Written by Vicki Bailey on

Through almost two decades of spending time around teenagers and now having two of our own, my husband and I have learned a few things. We still have much to learn and are trusting the Lord to keep us humble. In no way have we “arrived,” but I’d like to share some thoughts that will hopefully encourage you as a parent.

In general, we Christians must live in numerous ways that are counter-cultural in order to honor our Lord Jesus and make him known. It seems the evil one has gained much ground in convincing parents that kids “will figure it out.” The busyness of life makes it challenging to be intentional as often as we’d like. Sometimes, quite frankly, we’re not quite sure what to do, and perhaps it means we do nothing.

May I suggest that this is exactly what the evil one desires: passive parenting. I don’t think it is necessarily our plan to be passive, but at times we find ourselves there by default due to uncertainty, lack of confidence, or exhaustion. Not surprisingly, this opens the door for many other influences in our children’s lives.

Our kids are resourceful. The tech-savvy ones can access all kinds of information and relationships without ever leaving their bedrooms. They’ll find answers to every question they have—some of which we may be surprised they’re asking. They have friends, teammates, teachers, coaches, fellow bus riders. Some friends they’ll never meet in person while others are nearby. The question is, are these sources of information helping your child to live biblically?

My encouragement to you as a parent is that they want and need you. Even the most confident and steady teen wants and needs his or her parents’ time and attention. Churched teens with great youth leaders need the influence and teaching of their parents more than they need those committed leaders.

This need for guidance and quality time does not diminish because they can drive, do laundry, and make meals. Their bodies may appear to be adult, but their minds and emotions are still growing. Youth leaders and other influential adults will be present in their lives for a season, but you will always be their mom or dad.

I’m not suggesting you hover over them and eliminate their personal space or privacy. A level of freedom is important, as so much of their learning will come through exploration and experience. Yet, I fear that too many parents don’t take the time to ask questions that can help their teen process life as well as making them aware that mom and dad are truly interested. Being aware of what’s going on day to day and encouraging them in their endeavors is a way to show our attentive love.
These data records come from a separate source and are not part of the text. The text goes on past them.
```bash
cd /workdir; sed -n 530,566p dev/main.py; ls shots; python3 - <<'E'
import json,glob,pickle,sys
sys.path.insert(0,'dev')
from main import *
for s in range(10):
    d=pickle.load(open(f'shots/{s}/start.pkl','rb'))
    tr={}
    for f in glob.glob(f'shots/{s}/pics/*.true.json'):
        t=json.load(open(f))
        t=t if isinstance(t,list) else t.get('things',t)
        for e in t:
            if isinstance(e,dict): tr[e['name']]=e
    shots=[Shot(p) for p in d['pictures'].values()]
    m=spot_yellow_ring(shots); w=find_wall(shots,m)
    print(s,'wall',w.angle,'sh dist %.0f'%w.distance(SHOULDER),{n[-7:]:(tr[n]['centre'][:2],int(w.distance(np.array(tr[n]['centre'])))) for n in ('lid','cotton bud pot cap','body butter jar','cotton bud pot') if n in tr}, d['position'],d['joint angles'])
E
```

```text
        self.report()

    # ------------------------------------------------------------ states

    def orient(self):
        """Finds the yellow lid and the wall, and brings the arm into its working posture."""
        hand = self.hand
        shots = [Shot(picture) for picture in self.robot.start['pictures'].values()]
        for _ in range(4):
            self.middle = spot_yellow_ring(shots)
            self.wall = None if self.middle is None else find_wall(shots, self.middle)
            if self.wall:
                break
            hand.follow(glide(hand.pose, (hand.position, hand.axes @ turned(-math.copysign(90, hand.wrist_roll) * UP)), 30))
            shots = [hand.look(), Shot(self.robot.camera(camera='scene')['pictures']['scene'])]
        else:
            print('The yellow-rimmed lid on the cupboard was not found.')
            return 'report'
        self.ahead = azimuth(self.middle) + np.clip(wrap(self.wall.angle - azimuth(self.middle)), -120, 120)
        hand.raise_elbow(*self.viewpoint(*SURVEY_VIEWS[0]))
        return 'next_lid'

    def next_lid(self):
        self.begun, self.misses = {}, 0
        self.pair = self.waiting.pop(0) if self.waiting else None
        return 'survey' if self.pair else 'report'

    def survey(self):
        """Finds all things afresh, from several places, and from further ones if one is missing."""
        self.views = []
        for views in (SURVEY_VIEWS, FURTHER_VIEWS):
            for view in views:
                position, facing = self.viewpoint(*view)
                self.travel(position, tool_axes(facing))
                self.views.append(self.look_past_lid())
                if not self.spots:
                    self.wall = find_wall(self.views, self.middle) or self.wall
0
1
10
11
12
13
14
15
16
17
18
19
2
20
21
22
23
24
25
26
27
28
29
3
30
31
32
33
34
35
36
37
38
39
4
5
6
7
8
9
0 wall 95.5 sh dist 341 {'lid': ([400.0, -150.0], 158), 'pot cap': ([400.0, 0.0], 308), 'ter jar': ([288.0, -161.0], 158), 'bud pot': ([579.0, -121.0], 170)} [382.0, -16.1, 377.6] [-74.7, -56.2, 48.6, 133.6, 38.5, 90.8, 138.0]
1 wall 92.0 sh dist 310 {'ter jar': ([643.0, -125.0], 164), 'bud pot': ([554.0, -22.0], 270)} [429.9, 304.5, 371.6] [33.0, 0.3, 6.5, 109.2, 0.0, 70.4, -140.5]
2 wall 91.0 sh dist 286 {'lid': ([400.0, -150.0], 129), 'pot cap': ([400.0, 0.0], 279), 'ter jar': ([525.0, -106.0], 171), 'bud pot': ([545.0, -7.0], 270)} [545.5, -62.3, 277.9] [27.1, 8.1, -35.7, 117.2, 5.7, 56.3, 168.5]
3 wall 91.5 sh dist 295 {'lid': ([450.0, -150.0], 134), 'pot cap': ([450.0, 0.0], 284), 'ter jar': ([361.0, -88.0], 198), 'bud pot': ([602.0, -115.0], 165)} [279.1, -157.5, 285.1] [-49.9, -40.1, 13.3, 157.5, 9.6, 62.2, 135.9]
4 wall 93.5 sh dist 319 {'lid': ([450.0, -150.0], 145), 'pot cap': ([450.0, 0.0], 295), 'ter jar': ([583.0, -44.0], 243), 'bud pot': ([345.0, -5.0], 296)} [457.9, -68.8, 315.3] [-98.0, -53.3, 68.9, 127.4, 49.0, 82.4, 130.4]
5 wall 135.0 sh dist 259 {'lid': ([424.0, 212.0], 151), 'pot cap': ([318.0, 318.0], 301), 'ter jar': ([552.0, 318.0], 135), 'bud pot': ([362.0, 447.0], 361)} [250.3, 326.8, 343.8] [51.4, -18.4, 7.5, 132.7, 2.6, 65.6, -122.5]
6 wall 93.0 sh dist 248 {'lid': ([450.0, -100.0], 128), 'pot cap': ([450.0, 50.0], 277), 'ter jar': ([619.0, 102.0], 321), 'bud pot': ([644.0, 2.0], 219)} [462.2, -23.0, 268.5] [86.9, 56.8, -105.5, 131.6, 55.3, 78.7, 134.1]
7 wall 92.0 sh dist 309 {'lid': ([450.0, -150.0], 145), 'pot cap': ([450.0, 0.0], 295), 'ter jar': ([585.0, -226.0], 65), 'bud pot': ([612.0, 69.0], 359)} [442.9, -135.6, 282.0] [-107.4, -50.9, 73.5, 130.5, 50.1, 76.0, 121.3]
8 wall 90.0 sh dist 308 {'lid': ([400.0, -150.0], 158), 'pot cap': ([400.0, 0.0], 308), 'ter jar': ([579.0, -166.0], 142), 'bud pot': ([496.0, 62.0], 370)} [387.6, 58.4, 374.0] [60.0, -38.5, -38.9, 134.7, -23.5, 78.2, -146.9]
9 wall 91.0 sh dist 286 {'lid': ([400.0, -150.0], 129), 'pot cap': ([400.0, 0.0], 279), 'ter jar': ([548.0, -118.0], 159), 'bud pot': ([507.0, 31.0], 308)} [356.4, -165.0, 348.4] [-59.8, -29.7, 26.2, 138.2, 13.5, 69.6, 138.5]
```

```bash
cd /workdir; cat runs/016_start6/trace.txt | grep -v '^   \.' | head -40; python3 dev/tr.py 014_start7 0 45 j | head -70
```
Many of us were not parented in this way, so there may be a learning curve. Even those who had this blessing will have to adjust to the temperament of each child. Some children will outwardly welcome this kind of attention more than others. But I’m convinced that each child needs and wants this kind of consistency, intentional parenting. It is essential, non-negotiable, and may require some bridge-building on the front end.

I have had to become a student of each of my children, and it is not an exact science! They’re moving targets, changing as they grow, developing different tendencies over time. Listening and observing help me attend to each child in the sovereign way the Lord fashioned them.

There’s one thing I absolutely know they appreciate as they have been gracious enough to verbalize it: my children love the variety of conversations we have and the regularity with which they occur. This has helped me challenge myself to invest time, energy, and mental space to foster those conversations. I simply cannot be too busy. I have learned this the hard way.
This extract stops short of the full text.